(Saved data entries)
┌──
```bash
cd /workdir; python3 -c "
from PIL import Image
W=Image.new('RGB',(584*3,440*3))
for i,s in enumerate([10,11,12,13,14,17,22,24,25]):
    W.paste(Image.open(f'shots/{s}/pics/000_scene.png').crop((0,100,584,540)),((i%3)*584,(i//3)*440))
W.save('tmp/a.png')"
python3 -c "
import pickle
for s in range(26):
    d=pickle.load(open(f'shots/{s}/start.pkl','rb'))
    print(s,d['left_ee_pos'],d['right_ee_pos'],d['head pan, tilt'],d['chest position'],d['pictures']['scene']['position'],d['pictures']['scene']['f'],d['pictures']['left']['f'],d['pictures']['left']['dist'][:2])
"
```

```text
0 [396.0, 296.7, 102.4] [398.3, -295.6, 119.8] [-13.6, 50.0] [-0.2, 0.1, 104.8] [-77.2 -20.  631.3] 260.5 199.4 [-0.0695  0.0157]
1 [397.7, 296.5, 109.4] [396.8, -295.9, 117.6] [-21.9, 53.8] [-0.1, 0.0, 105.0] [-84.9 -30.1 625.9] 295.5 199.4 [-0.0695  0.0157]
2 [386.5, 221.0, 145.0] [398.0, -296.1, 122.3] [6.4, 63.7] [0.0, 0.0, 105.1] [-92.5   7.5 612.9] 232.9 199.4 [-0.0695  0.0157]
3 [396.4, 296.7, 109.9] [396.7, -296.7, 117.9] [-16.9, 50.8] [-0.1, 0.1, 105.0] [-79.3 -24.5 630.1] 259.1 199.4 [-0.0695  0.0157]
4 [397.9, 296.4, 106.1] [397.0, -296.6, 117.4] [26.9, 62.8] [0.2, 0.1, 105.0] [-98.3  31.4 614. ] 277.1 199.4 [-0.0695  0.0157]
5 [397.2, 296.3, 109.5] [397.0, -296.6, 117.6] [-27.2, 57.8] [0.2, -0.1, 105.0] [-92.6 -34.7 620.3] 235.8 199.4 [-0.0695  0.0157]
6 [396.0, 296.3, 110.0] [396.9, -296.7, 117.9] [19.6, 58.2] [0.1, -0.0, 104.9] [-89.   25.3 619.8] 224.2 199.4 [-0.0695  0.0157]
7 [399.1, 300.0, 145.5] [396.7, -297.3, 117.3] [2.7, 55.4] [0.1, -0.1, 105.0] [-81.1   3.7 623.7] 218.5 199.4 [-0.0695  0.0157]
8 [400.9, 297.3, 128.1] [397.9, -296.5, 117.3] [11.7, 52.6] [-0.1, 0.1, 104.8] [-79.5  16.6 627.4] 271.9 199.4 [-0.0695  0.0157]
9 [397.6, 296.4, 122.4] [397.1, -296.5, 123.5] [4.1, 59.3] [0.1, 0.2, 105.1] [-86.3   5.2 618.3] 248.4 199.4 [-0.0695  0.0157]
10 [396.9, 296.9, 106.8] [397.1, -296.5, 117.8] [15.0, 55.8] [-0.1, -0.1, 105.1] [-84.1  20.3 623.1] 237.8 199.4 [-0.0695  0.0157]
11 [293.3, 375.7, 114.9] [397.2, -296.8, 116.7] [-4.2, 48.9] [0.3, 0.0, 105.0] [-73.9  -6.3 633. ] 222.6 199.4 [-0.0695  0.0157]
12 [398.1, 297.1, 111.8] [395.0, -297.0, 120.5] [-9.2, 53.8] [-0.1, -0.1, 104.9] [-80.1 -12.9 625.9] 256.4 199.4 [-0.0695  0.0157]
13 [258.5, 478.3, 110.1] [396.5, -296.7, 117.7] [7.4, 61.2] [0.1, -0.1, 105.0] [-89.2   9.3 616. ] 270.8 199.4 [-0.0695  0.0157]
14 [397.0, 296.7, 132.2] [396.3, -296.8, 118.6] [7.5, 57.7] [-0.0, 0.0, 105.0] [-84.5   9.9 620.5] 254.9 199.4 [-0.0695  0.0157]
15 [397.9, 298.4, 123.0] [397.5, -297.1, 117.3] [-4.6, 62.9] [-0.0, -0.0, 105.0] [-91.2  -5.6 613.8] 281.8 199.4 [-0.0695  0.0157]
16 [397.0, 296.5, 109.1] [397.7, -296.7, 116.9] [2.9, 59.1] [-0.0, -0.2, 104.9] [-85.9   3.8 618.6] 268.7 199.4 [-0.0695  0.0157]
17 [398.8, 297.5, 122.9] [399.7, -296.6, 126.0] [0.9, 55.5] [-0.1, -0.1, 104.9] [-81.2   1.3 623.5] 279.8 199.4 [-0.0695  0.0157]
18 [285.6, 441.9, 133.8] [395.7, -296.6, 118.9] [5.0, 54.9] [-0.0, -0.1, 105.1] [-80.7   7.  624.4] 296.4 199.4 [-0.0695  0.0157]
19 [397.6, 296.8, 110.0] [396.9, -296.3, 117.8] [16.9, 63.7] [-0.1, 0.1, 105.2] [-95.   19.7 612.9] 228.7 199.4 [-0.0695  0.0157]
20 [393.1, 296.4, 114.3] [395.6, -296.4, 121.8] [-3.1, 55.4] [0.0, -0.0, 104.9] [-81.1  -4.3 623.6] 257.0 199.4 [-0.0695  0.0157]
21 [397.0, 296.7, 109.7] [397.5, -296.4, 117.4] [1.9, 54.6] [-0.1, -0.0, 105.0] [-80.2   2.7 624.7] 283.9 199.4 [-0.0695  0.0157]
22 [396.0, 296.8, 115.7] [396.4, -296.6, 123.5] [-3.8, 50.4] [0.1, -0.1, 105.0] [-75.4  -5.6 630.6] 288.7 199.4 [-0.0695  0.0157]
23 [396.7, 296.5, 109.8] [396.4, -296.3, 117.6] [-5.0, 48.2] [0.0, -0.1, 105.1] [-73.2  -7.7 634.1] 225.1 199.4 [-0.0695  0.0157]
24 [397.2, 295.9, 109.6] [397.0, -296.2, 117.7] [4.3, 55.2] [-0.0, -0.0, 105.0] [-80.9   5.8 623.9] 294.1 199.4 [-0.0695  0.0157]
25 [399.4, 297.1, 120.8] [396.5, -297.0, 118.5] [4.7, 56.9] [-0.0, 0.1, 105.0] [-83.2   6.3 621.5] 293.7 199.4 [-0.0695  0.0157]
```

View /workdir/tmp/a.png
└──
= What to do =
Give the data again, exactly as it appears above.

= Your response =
```bash
cd /workdir; python3 -c "
from PIL import Image
W=Image.new('RGB',(584*3,440*3))
for i,s in enumerate([10,11,12,13,14,17,22,24,25]):
    W.paste(Image.open(f'shots/{s}/pics/000_scene.png').crop((0,100,584,540)),((i%3)*584,(i//3)*440))
W.save('tmp/a.png')"
python3 -c "
import pickle
for s in range(26):
    d=pickle.load(open(f'shots/{s}/start.pkl','rb'))
    print(s,d['left_ee_pos'],d['right_ee_pos'],d['head pan, tilt'],d['chest position'],d['pictures']['scene']['position'],d['pictures']['scene']['f'],d['pictures']['left']['f'],d['pictures']['left']['dist'][:2])
"
```

```text
0 [396.0, 296.7, 102.4] [398.3, -295.6, 119.8] [-13.6, 50.0] [-0.2, 0.1, 104.8] [-77.2 -20.  631.3] 260.5 199.4 [-0.0695  0.0157]
1 [397.7, 296.5, 109.4] [396.8, -295.9, 117.6] [-21.9, 53.8] [-0.1, 0.0, 105.0] [-84.9 -30.1 625.9] 295.5 199.4 [-0.0695  0.0157]
2 [386.5, 221.0, 145.0] [398.0, -296.1, 122.3] [6.4, 63.7] [0.0, 0.0, 105.1] [-92.5   7.5 612.9] 232.9 199.4 [-0.0695  0.0157]
3 [396.4, 296.7, 109.9] [396.7, -296.7, 117.9] [-16.9, 50.8] [-0.1, 0.1, 105.0] [-79.3 -24.5 630.1] 259.1 199.4 [-0.0695  0.0157]
4 [397.9, 296.4, 106.1] [397.0, -296.6, 117.4] [26.9, 62.8] [0.2, 0.1, 105.0] [-98.3  31.4 614. ] 277.1 199.4 [-0.0695  0.0157]
5 [397.2, 296.3, 109.5] [397.0, -296.6, 117.6] [-27.2, 57.8] [0.2, -0.1, 105.0] [-92.6 -34.7 620.3] 235.8 199.4 [-0.0695  0.0157]
6 [396.0, 296.3, 110.0] [396.9, -296.7, 117.9] [19.6, 58.2] [0.1, -0.0, 104.9] [-89.   25.3 619.8] 224.2 199.4 [-0.0695  0.0157]
7 [399.1, 300.0, 145.5] [396.7, -297.3, 117.3] [2.7, 55.4] [0.1, -0.1, 105.0] [-81.1   3.7 623.7] 218.5 199.4 [-0.0695  0.0157]
8 [400.9, 297.3, 128.1] [397.9, -296.5, 117.3] [11.7, 52.6] [-0.1, 0.1, 104.8] [-79.5  16.6 627.4] 271.9 199.4 [-0.0695  0.0157]
9 [397.6, 296.4, 122.4] [397.1, -296.5, 123.5] [4.1, 59.3] [0.1, 0.2, 105.1] [-86.3   5.2 618.3] 248.4 199.4 [-0.0695  0.0157]
10 [396.9, 296.9, 106.8] [397.1, -296.5, 117.8] [15.0, 55.8] [-0.1, -0.1, 105.1] [-84.1  20.3 623.1] 237.8 199.4 [-0.0695  0.0157]
11 [293.3, 375.7, 114.9] [397.2, -296.8, 116.7] [-4.2, 48.9] [0.3, 0.0, 105.0] [-73.9  -6.3 633. ] 222.6 199.4 [-0.0695  0.0157]
12 [398.1, 297.1, 111.8] [395.0, -297.0, 120.5] [-9.2, 53.8] [-0.1, -0.1, 104.9] [-80.1 -12.9 625.9] 256.4 199.4 [-0.0695  0.0157]
13 [258.5, 478.3, 110.1] [396.5, -296.7, 117.7] [7.4, 61.2] [0.1, -0.1, 105.0] [-89.2   9.3 616. ] 270.8 199.4 [-0.0695  0.0157]
14 [397.0, 296.7, 132.2] [396.3, -296.8, 118.6] [7.5, 57.7] [-0.0, 0.0, 105.0] [-84.5   9.9 620.5] 254.9 199.4 [-0.0695  0.0157]
15 [397.9, 298.4, 123.0] [397.5, -297.1, 117.3] [-4.6, 62.9] [-0.0, -0.0, 105.0] [-91.2  -5.6 613.8] 281.8 199.4 [-0.0695  0.0157]
16 [397.0, 296.5, 109.1] [397.7, -296.7, 116.9] [2.9, 59.1] [-0.0, -0.2, 104.9] [-85.9   3.8 618.6] 268.7 199.4 [-0.0695  0.0157]
17 [398.8, 297.5, 122.9] [399.7, -296.6, 126.0] [0.9, 55.5] [-0.1, -0.1, 104.9] [-81.2   1.3 623.5] 279.8 199.4 [-0.0695  0.0157]
18 [285.6, 441.9, 133.8] [395.7, -296.6, 118.9] [5.0, 54.9] [-0.0, -0.1, 105.1] [-80.7   7.  624.4] 296.4 199.4 [-0.0695  0.0157]
19 [397.6, 296.8, 110.0] [396.9, -296.3, 117.8] [16.9, 63.7] [-0.1, 0.1, 105.2] [-95.   19.7 612.9] 228.7 199.4 [-0.0695  0.0157]
20 [393.1, 296.4, 114.3] [395.6, -296.4, 121.8] [-3.1, 55.4] [0.0, -0.0, 104.9] [-81.1  -4.3 623.6] 257.0 199.4 [-0.0695  0.0157]
21 [397.0, 296.7, 109.7] [397.5, -296.4, 117.4] [1.9, 54.6] [-0.1, -0.0, 105.0] [-80.2   2.7 624.7] 283.9 199.4 [-0.0695  0.0157]
22 [396.0, 296.8, 115.7] [396.4, -296.6, 123.5] [-3.8, 50.4] [0.1, -0.1, 105.0] [-75.4  -5.6 630.6] 288.7 199.4 [-0.0695  0.0157]
23 [396.7, 296.5, 109.8] [396.4, -296.3, 117.6] [-5.0, 48.2] [0.0, -0.1, 105.1] [-73.2  -7.7 634.1] 225.1 199.4 [-0.0695  0.0157]
24 [397.2, 295.9, 109.6] [397.0, -296.2, 117.7] [4.3, 55.2] [-0.0, -0.0, 105.0] [-80.9   5.8 623.9] 294.1 199.4 [-0.0695  0.0157]
25 [399.4, 297.1, 120.8] [396.5, -297.0, 118.5] [4.7, 56.9] [-0.0, 0.1, 105.0] [-83.2   6.3 621.5] 293.7 199.4 [-0.0695  0.0157]
```

View /workdir/tmp/a.png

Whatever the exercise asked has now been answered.